15 Minutes
15 Minutes takes its title from Andy Warhol’s famous remark, “In the future everyone will be famous for 15 minutes.” The movie more closely resembles another Andy quip, “Nowadays if you’re a crook you’re still considered up there. You can write books, go on TV, give interviews — you’re a big celebrity and nobody even looks down on you because you’re a crook. This is because more than anything people just want stars.”
Invoking Andy can’t sufficiently prop up this poor excuse for a “serious” movie. Robert DeNiro plays Eddie Fleming, a celebrity cop who uses his fame to get results. He teams up with Ed Burns, as the young and naíve arson inspector Jordy Warsaw, to solve some gruesome, violent murders committed with knives and fire.
Two thugs, one Russian and one Czech, recently arrived on our shores, are responsible for these crimes. Emil, the chain-smoking superpsycho, does the murdering, while Oleg, the big, dumb, easily manipulated psycho, films it all on video. They cook up a scheme to get rich by selling the movie and themselves to the media after they get out of jail on a double jeopardy-insanity-technicality kind of thing.

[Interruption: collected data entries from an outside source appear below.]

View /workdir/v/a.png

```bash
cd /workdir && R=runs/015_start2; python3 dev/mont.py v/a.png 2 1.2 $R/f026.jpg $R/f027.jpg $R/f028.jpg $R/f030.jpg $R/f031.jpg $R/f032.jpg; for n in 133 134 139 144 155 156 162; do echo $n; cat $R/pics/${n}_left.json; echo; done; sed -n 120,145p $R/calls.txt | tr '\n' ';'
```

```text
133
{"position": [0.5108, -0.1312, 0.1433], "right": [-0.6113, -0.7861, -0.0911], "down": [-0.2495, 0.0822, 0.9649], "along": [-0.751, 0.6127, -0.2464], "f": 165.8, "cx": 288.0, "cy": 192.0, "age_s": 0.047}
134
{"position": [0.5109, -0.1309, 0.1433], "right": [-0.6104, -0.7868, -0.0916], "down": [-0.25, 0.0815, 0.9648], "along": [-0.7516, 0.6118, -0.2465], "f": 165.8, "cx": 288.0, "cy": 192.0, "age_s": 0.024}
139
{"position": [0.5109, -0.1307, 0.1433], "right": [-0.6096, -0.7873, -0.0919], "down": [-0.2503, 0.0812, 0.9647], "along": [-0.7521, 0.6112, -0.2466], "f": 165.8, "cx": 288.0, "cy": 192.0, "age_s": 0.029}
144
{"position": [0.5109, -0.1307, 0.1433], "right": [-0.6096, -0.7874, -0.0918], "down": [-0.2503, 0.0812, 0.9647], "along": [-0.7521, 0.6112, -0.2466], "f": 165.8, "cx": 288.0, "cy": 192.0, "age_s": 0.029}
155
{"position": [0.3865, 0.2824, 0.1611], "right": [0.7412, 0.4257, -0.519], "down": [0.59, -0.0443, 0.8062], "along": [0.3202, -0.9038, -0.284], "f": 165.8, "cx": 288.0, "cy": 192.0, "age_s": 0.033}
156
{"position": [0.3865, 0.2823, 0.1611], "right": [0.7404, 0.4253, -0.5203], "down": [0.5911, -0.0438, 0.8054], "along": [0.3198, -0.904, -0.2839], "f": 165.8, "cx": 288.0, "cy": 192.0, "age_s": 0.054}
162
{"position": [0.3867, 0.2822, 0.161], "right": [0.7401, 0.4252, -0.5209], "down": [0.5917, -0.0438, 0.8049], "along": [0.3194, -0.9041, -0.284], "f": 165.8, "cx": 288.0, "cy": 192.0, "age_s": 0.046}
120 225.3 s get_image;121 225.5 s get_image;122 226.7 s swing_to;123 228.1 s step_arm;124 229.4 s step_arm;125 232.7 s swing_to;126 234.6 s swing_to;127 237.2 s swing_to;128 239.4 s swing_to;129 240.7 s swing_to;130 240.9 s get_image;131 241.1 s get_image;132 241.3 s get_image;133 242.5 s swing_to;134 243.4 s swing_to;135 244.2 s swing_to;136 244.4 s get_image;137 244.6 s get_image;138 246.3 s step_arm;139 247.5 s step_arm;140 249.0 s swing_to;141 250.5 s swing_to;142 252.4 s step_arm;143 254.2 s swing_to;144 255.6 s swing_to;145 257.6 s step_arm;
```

15 Minutes tries to sell itself as satire, shamelessly strutting, posing and pretending to be a commentary on our fame-obsessed culture, an exploration of the evils of television, an indictment of our legal system and a slap at our lack of personal responsibility,
For a satire of television, rent Network, 25 years old and still much more to the point than this mess. For the rest, it is all so undercooked and overblown, it isn’t really worth dissecting. The script relies on stereotypes and violence, lots and lots of violence, to give cover to its lack of insight about any of the issues it’s hiding behind.
DeNiro is great fun to watch from the first delightful shot of his face being plunged into a bowl of ice to cure his hangover, but he barely lasts half the film. Why DeNiro wanted to do this mush is beyond me. (Did he only read his part? The only fun role is his.)
But, who doesn’t want to work with Bobby? So there is plenty of talent surrounding him. Burns, Kelsey Grammar, Melina Kanakaredes and Kim Cattrall are all trying as hard as they can. 15 Minutes isn’t completely devoid of nice moments, but you have to endure too much of nothing to get to them.
15 Minutes does raise an interesting question: When is it appropriate for a filmmaker to use and exploit sensational subject matter in service of her or his message? If a sensational subject is under the lens as well as in front of it, how much license do artists get?
This question has been gnawing at me since I saw Wayne Wang’s new movie The Center of the World, a film that blurs that line more provocatively than anything I’ve seen in a long time. 15 Minutes never comes close to balancing the seesaw of exploitative versus insightful. It never get above the violence, and so leaves you feeling dirty, degraded and only mildly amused, only barely distracted.
The Center of the World mixes subject and the sensational nature of that subject so provocatively, you leave the theater truly rattled. And because the territory is sex, not violence, the effect is much more interesting.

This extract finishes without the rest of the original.